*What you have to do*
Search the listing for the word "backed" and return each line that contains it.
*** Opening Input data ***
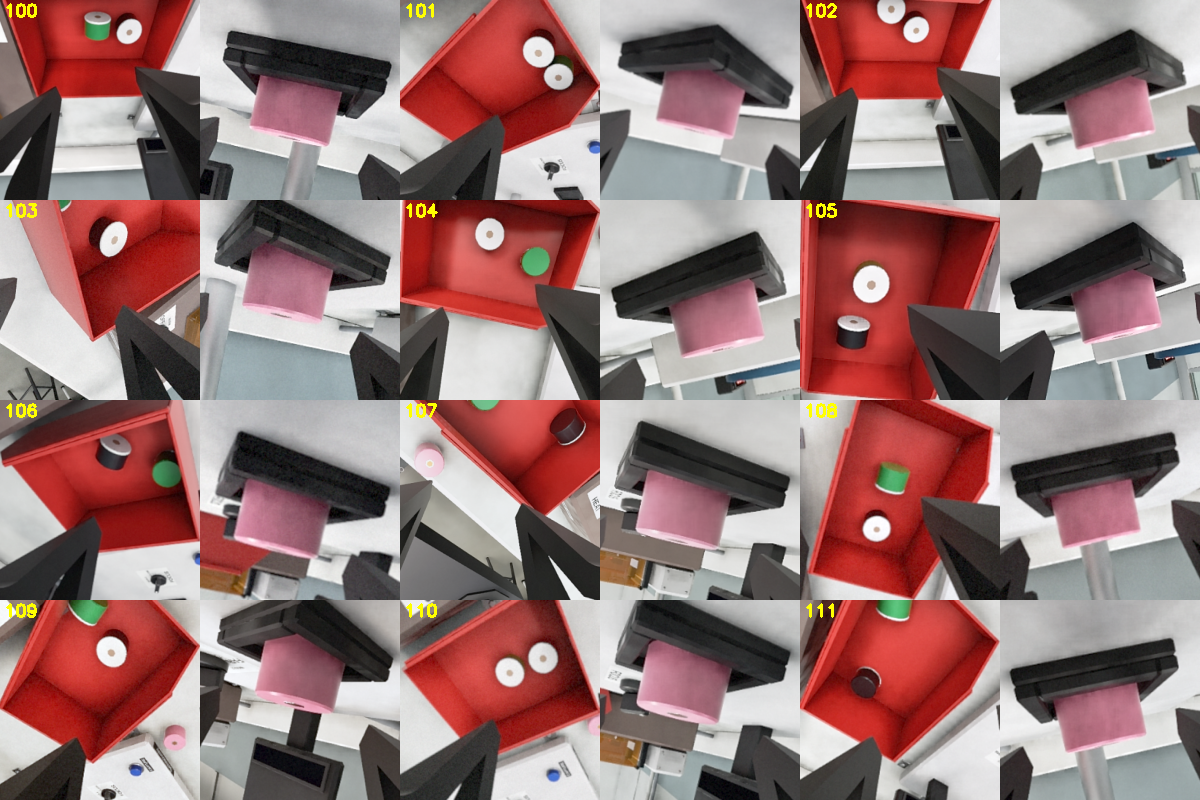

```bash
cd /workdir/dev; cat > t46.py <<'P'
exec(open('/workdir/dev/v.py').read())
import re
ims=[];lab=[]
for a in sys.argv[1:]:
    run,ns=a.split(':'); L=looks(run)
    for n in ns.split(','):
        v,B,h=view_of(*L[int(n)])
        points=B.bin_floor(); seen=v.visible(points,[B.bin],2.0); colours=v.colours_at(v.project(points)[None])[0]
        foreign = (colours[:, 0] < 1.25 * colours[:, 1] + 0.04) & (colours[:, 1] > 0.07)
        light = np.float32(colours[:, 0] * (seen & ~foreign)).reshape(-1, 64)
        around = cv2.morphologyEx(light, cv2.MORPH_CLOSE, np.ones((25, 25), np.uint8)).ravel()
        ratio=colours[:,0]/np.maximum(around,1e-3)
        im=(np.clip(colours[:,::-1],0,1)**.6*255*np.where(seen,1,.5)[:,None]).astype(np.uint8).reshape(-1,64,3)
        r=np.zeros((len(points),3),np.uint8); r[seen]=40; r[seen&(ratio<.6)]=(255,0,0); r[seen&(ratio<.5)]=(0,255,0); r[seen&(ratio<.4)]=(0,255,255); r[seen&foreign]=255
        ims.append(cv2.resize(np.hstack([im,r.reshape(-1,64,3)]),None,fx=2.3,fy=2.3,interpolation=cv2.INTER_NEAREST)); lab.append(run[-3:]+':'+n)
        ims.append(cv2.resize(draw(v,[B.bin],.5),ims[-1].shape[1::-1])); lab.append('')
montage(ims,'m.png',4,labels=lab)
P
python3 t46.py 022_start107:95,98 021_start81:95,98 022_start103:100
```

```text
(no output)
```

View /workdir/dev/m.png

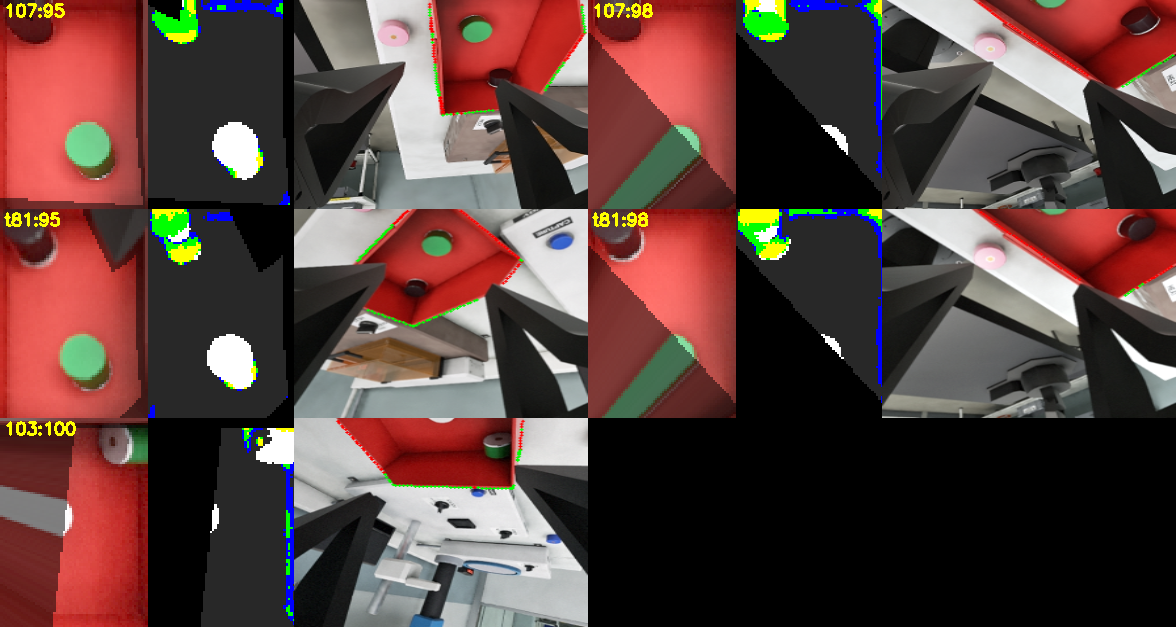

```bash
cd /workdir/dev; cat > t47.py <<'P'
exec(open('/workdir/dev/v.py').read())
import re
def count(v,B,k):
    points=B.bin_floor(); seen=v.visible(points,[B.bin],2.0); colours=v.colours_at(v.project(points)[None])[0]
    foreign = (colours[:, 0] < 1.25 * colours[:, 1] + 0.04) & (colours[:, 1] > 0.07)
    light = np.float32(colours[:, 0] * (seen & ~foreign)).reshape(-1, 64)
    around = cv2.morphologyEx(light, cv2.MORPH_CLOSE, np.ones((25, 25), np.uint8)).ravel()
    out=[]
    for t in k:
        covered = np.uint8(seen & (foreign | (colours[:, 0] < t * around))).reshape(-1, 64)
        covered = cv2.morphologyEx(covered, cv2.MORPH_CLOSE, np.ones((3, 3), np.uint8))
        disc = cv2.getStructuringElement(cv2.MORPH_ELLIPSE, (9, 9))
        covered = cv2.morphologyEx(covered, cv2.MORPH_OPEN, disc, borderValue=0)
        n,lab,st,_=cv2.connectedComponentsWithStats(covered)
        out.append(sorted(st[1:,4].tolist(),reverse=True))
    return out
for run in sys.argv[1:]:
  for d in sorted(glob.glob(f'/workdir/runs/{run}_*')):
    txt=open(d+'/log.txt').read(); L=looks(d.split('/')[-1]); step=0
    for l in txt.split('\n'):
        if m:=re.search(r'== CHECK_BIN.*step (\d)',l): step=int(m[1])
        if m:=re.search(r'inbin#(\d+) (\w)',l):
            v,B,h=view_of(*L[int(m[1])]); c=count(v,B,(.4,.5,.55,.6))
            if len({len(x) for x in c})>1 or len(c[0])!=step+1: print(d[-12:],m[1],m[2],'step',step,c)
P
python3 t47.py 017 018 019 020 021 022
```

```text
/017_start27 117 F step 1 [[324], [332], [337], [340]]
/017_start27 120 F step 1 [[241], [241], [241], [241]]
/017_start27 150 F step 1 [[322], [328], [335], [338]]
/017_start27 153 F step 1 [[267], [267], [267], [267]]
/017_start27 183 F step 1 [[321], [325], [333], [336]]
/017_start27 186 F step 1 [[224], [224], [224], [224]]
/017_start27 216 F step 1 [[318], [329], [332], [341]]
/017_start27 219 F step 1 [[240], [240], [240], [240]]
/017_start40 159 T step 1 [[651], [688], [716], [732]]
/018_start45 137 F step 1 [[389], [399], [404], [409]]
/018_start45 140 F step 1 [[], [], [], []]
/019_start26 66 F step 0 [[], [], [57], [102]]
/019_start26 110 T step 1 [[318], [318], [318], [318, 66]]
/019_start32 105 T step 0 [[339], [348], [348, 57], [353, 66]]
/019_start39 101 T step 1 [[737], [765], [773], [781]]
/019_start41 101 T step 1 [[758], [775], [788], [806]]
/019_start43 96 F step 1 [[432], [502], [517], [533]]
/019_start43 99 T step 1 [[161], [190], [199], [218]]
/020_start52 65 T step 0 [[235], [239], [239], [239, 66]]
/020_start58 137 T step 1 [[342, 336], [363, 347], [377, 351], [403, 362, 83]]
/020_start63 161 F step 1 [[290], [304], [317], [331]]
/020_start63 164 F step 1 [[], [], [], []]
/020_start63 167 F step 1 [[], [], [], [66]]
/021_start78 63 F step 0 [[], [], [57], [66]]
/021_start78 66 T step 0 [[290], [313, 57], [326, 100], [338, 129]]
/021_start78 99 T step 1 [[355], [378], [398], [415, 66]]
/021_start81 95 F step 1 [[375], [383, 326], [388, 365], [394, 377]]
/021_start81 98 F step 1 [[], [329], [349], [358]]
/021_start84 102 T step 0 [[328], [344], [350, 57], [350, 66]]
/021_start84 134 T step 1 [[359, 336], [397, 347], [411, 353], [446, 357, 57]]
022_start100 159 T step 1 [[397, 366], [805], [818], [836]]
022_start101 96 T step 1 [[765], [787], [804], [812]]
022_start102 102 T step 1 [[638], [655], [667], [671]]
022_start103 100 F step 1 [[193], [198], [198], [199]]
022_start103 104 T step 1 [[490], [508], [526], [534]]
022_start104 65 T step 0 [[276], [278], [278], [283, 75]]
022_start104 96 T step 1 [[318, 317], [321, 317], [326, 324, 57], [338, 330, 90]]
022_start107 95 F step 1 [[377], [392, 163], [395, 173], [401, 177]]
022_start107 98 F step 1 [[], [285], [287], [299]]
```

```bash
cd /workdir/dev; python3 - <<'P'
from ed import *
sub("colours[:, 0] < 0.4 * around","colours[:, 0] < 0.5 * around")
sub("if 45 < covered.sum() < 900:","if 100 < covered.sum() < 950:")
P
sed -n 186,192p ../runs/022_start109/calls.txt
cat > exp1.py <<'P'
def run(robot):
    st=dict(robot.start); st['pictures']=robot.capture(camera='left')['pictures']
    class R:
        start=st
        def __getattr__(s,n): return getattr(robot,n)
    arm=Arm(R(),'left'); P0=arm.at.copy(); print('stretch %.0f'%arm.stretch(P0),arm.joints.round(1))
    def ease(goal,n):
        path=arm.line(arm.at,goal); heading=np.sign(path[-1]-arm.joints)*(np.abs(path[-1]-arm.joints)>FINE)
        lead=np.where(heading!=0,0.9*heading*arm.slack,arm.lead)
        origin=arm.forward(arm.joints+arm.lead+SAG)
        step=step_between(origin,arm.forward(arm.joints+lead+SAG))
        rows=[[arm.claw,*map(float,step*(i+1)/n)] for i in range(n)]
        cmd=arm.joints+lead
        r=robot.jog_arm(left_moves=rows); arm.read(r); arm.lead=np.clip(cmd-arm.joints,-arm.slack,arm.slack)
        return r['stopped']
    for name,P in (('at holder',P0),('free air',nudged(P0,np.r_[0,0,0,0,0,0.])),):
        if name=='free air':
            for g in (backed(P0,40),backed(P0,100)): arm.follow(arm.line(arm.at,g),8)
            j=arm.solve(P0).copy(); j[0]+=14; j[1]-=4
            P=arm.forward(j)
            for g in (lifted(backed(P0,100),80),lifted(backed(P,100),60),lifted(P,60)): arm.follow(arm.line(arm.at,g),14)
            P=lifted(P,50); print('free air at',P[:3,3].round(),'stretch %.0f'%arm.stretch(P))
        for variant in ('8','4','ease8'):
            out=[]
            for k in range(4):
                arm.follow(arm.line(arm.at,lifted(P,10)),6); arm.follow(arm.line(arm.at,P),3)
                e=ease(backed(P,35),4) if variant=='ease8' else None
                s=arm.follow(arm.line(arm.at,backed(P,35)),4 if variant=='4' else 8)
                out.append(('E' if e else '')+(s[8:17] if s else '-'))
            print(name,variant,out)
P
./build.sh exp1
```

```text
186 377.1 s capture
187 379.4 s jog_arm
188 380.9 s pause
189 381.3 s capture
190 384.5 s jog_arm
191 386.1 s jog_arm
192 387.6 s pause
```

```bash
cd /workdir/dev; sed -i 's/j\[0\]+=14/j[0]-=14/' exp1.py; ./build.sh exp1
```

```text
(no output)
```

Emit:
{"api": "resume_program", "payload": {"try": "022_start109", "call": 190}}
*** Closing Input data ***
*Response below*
            for g in (backed(P0,40),backed(P0,100)): arm.follow(arm.line(arm.at,g),8)
            for g in (lifted(backed(P0,100),80),lifted(backed(P,100),60),lifted(P,60)): arm.follow(arm.line(arm.at,g),14)
                e=ease(backed(P,35),4) if variant=='ease8' else None
                s=arm.follow(arm.line(arm.at,backed(P,35)),4 if variant=='4' else 8)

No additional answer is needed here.